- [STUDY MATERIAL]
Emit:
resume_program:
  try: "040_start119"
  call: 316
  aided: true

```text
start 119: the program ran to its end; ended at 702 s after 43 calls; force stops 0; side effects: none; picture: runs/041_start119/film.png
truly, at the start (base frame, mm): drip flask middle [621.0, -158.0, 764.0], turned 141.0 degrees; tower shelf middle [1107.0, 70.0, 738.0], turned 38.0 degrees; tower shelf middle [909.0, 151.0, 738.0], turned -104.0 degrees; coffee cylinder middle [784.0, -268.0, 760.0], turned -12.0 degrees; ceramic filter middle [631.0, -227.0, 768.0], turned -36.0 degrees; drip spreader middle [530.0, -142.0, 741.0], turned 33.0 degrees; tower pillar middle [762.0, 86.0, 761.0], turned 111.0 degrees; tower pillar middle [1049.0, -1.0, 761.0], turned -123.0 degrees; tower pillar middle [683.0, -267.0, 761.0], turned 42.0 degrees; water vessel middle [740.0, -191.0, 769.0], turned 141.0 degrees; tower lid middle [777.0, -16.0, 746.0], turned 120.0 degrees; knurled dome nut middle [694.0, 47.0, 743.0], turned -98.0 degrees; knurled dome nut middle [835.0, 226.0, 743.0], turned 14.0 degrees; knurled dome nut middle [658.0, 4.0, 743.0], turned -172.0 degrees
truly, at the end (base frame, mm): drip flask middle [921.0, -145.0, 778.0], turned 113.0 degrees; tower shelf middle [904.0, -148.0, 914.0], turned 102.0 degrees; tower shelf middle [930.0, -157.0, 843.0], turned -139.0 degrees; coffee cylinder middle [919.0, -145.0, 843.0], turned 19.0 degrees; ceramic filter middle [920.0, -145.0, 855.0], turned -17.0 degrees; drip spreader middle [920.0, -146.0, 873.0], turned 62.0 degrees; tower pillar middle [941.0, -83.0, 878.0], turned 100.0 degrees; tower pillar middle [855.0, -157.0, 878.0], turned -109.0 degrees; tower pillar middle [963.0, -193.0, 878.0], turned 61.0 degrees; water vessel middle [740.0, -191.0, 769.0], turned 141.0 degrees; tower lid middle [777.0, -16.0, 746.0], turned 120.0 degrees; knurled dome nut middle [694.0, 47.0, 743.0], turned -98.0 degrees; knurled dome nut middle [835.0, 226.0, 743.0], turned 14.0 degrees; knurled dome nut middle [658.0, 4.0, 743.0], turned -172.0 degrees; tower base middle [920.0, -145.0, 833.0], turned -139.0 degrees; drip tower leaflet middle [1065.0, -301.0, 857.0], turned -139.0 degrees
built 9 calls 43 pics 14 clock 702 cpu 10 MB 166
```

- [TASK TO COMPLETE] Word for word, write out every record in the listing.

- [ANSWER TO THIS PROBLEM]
Emit:
resume_program:
  try: "040_start119"
  call: 316
  aided: true

```text
start 119: the program ran to its end; ended at 702 s after 43 calls; force stops 0; side effects: none; picture: runs/041_start119/film.png
truly, at the start (base frame, mm): drip flask middle [621.0, -158.0, 764.0], turned 141.0 degrees; tower shelf middle [1107.0, 70.0, 738.0], turned 38.0 degrees; tower shelf middle [909.0, 151.0, 738.0], turned -104.0 degrees; coffee cylinder middle [784.0, -268.0, 760.0], turned -12.0 degrees; ceramic filter middle [631.0, -227.0, 768.0], turned -36.0 degrees; drip spreader middle [530.0, -142.0, 741.0], turned 33.0 degrees; tower pillar middle [762.0, 86.0, 761.0], turned 111.0 degrees; tower pillar middle [1049.0, -1.0, 761.0], turned -123.0 degrees; tower pillar middle [683.0, -267.0, 761.0], turned 42.0 degrees; water vessel middle [740.0, -191.0, 769.0], turned 141.0 degrees; tower lid middle [777.0, -16.0, 746.0], turned 120.0 degrees; knurled dome nut middle [694.0, 47.0, 743.0], turned -98.0 degrees; knurled dome nut middle [835.0, 226.0, 743.0], turned 14.0 degrees; knurled dome nut middle [658.0, 4.0, 743.0], turned -172.0 degrees
truly, at the end (base frame, mm): drip flask middle [921.0, -145.0, 778.0], turned 113.0 degrees; tower shelf middle [904.0, -148.0, 914.0], turned 102.0 degrees; tower shelf middle [930.0, -157.0, 843.0], turned -139.0 degrees; coffee cylinder middle [919.0, -145.0, 843.0], turned 19.0 degrees; ceramic filter middle [920.0, -145.0, 855.0], turned -17.0 degrees; drip spreader middle [920.0, -146.0, 873.0], turned 62.0 degrees; tower pillar middle [941.0, -83.0, 878.0], turned 100.0 degrees; tower pillar middle [855.0, -157.0, 878.0], turned -109.0 degrees; tower pillar middle [963.0, -193.0, 878.0], turned 61.0 degrees; water vessel middle [740.0, -191.0, 769.0], turned 141.0 degrees; tower lid middle [777.0, -16.0, 746.0], turned 120.0 degrees; knurled dome nut middle [694.0, 47.0, 743.0], turned -98.0 degrees; knurled dome nut middle [835.0, 226.0, 743.0], turned 14.0 degrees; knurled dome nut middle [658.0, 4.0, 743.0], turned -172.0 degrees; tower base middle [920.0, -145.0, 833.0], turned -139.0 degrees; drip tower leaflet middle [1065.0, -301.0, 857.0], turned -139.0 degrees
built 9 calls 43 pics 14 clock 702 cpu 10 MB 166
```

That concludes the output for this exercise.